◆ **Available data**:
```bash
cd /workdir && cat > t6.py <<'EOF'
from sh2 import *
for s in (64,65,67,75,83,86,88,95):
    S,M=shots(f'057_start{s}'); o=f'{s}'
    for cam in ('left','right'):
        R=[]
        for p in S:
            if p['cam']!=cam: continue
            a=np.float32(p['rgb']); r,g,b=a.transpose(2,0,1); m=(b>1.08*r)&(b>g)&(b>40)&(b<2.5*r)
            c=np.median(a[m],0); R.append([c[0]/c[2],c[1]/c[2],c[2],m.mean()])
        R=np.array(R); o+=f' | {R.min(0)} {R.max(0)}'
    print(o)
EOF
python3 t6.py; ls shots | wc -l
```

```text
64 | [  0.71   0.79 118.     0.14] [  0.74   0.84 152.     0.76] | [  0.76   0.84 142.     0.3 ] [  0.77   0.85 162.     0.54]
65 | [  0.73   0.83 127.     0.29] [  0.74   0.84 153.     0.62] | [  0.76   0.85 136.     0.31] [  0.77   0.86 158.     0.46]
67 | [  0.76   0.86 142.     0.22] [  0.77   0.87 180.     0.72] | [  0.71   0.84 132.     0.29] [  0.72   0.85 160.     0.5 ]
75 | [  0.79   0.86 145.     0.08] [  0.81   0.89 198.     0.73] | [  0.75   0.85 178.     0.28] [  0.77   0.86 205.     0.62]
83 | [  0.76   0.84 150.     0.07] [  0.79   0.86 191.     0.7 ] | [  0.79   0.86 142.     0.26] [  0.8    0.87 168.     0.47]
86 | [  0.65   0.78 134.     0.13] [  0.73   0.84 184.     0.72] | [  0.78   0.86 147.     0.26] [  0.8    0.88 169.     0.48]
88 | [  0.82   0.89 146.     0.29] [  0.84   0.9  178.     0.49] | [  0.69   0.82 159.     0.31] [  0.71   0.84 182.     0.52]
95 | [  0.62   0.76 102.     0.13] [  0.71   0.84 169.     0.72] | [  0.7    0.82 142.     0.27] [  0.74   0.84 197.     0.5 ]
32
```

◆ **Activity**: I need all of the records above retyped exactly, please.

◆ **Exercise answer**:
```bash
cd /workdir && cat > t6.py <<'EOF'
from sh2 import *
for s in (64,65,67,75,83,86,88,95):
    S,M=shots(f'057_start{s}'); o=f'{s}'
    for cam in ('left','right'):
        R=[]
        for p in S:
            if p['cam']!=cam: continue
            a=np.float32(p['rgb']); r,g,b=a.transpose(2,0,1); m=(b>1.08*r)&(b>g)&(b>40)&(b<2.5*r)
            c=np.median(a[m],0); R.append([c[0]/c[2],c[1]/c[2],c[2],m.mean()])
        R=np.array(R); o+=f' | {R.min(0)} {R.max(0)}'
    print(o)
EOF
python3 t6.py; ls shots | wc -l
```

```text
64 | [  0.71   0.79 118.     0.14] [  0.74   0.84 152.     0.76] | [  0.76   0.84 142.     0.3 ] [  0.77   0.85 162.     0.54]
65 | [  0.73   0.83 127.     0.29] [  0.74   0.84 153.     0.62] | [  0.76   0.85 136.     0.31] [  0.77   0.86 158.     0.46]
67 | [  0.76   0.86 142.     0.22] [  0.77   0.87 180.     0.72] | [  0.71   0.84 132.     0.29] [  0.72   0.85 160.     0.5 ]
75 | [  0.79   0.86 145.     0.08] [  0.81   0.89 198.     0.73] | [  0.75   0.85 178.     0.28] [  0.77   0.86 205.     0.62]
83 | [  0.76   0.84 150.     0.07] [  0.79   0.86 191.     0.7 ] | [  0.79   0.86 142.     0.26] [  0.8    0.87 168.     0.47]
86 | [  0.65   0.78 134.     0.13] [  0.73   0.84 184.     0.72] | [  0.78   0.86 147.     0.26] [  0.8    0.88 169.     0.48]
88 | [  0.82   0.89 146.     0.29] [  0.84   0.9  178.     0.49] | [  0.69   0.82 159.     0.31] [  0.71   0.84 182.     0.52]
95 | [  0.62   0.76 102.     0.13] [  0.71   0.84 169.     0.72] | [  0.7    0.82 142.     0.27] [  0.74   0.84 197.     0.5 ]
32
```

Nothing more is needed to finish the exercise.